Hierarchical Text Generation and Planning for Strategic Dialogue
Denis Yarats, Mike Lewis

TL;DR
This paper presents a hierarchical latent-variable model for goal-oriented dialogue that improves strategic planning, decision making, and linguistic quality by decoupling semantics from language realization, leading to better task success and more effective reinforcement learning.
Contribution
It introduces a novel hierarchical latent-variable framework that separates dialogue semantics from language, enhancing planning and learning in goal-oriented dialogue systems.
Findings
Increases end-task reward in dialogue models
Enhances long-term planning with rollouts
Enables self-play reinforcement learning without language divergence
Abstract
End-to-end models for goal-orientated dialogue are challenging to train, because linguistic and strategic aspects are entangled in latent state vectors.
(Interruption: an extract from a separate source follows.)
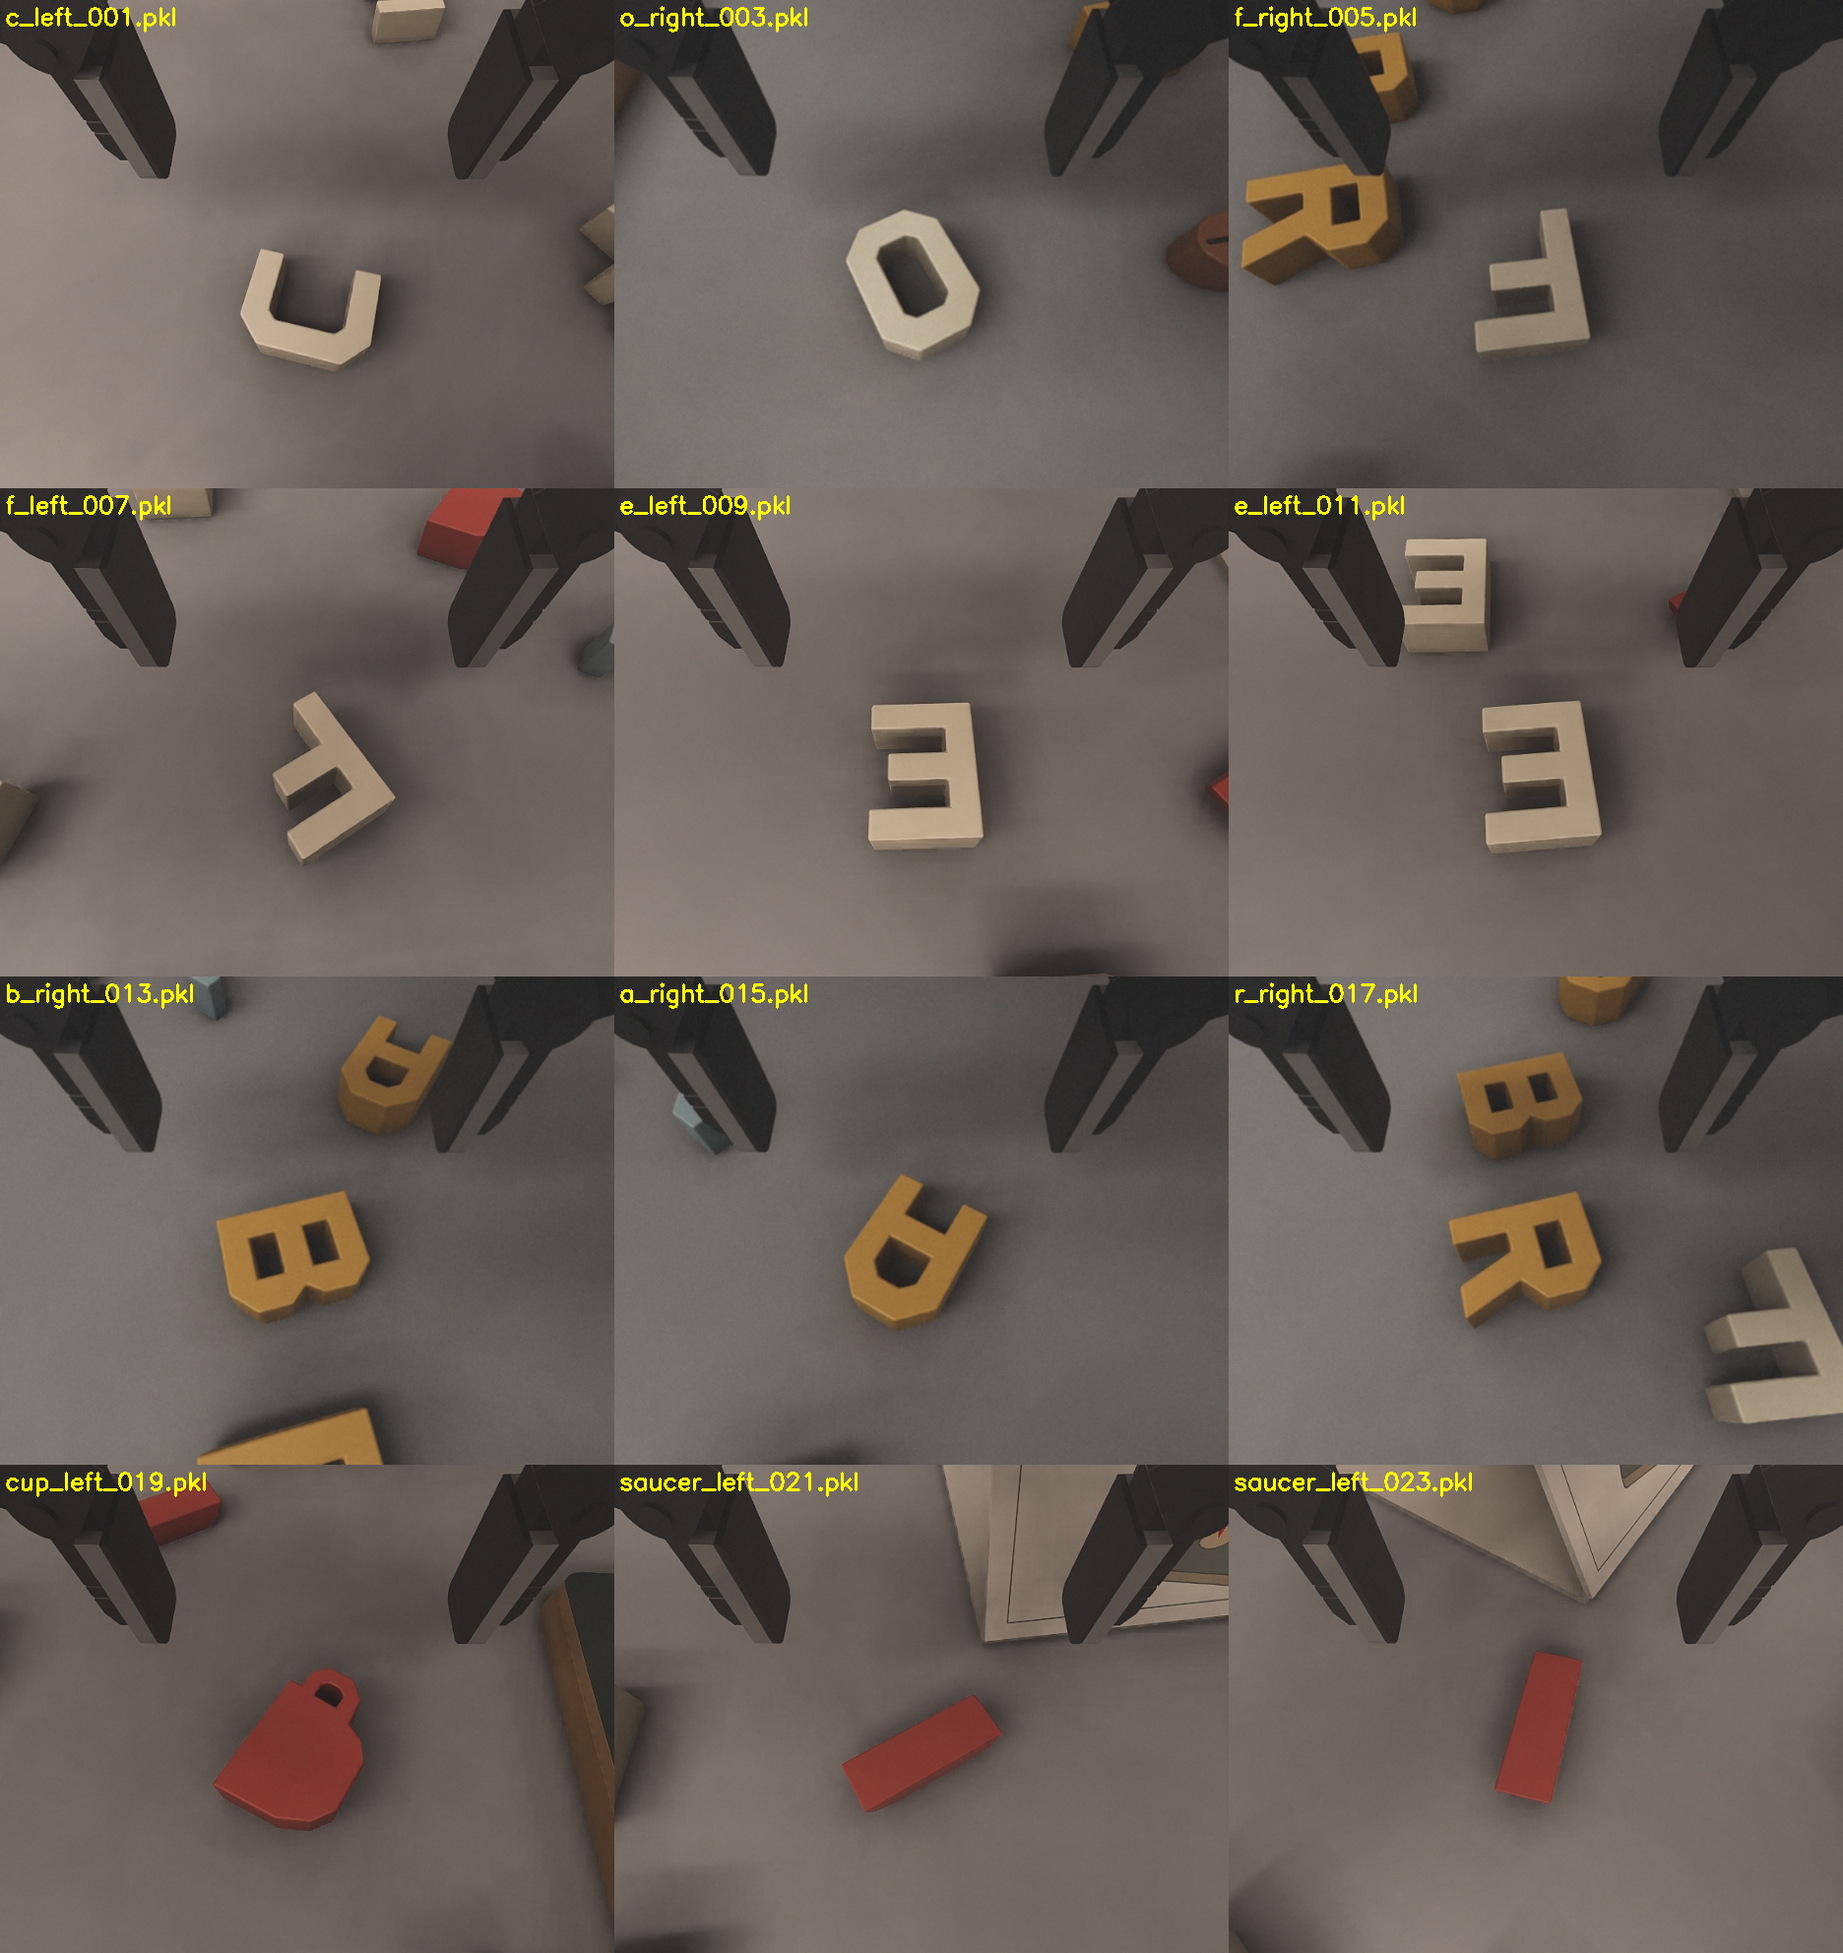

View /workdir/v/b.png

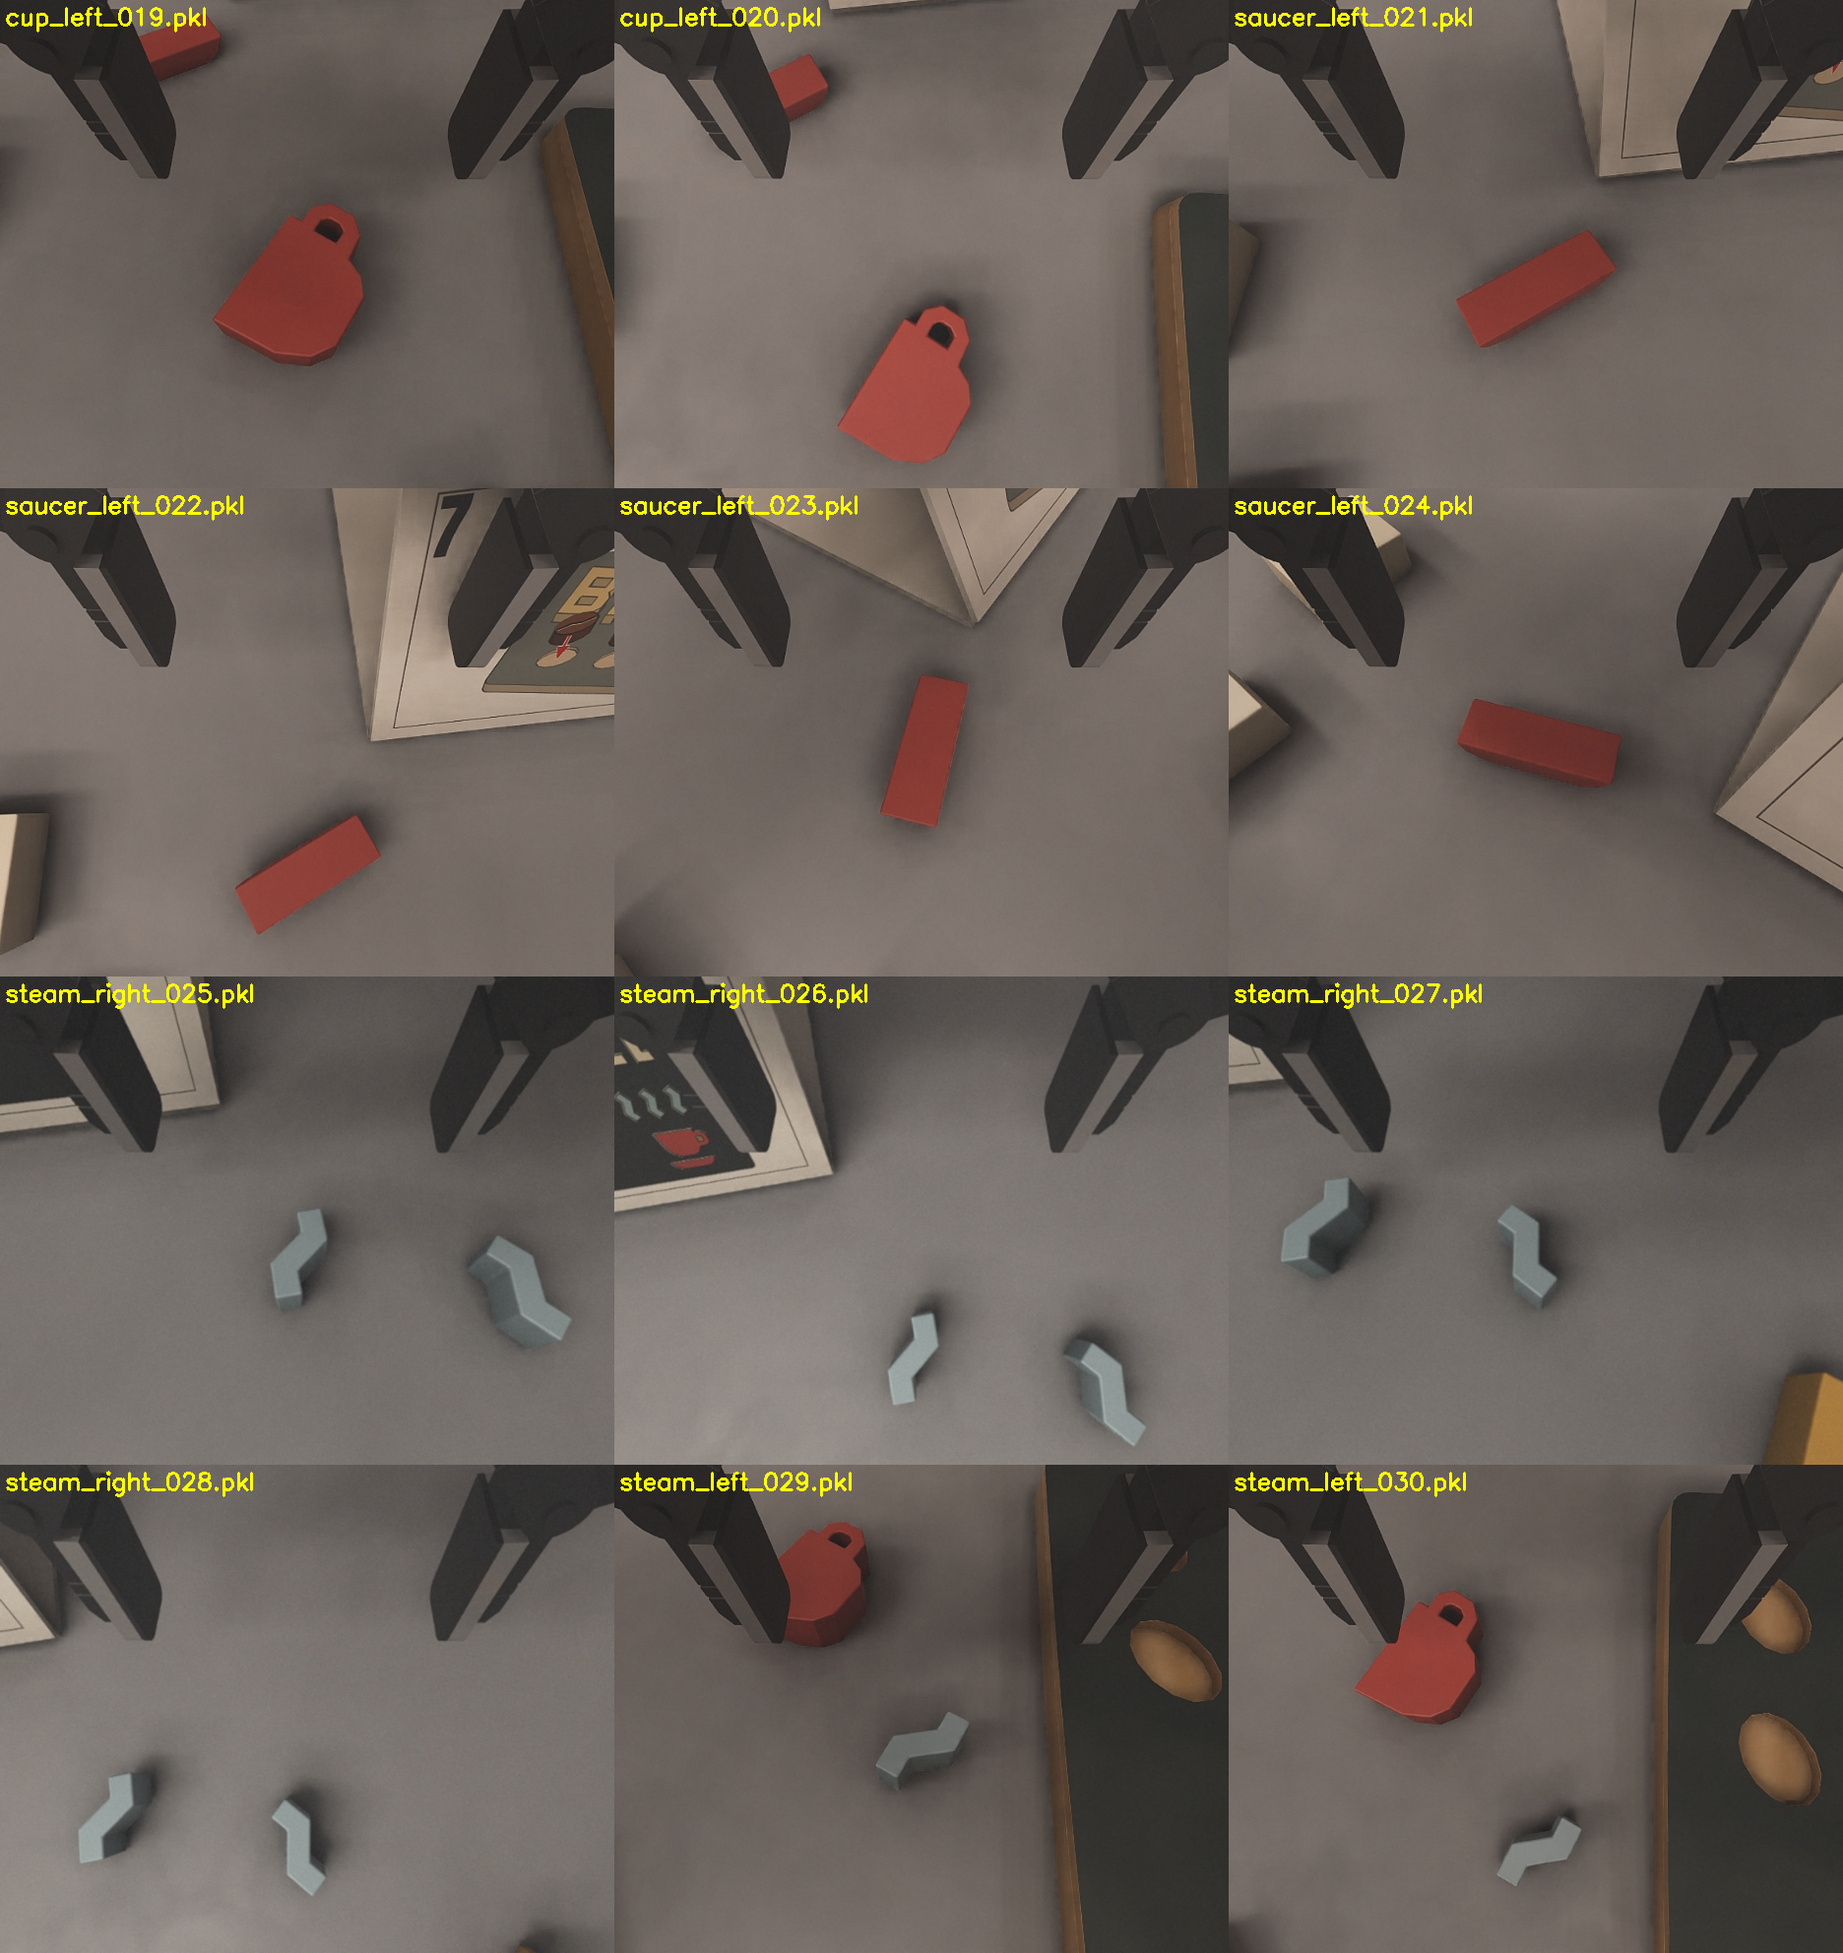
We introduce an approach to learning representations of messages in dialogues by maximizing the likelihood of subsequent sentences and actions, which decouples the semantics of the dialogue utterance from its linguistic realization. We then use these latent sentence representations for hierarchical language generation, planning and reinforcement learning. Experiments show that our approach increases the end-task reward achieved by the model, improves the effectiveness of long-term planning using rollouts, and allows self-play reinforcement learning to improve decision making without diverging from human language. Our hierarchical latent-variable model outperforms previous work both linguistically and strategically.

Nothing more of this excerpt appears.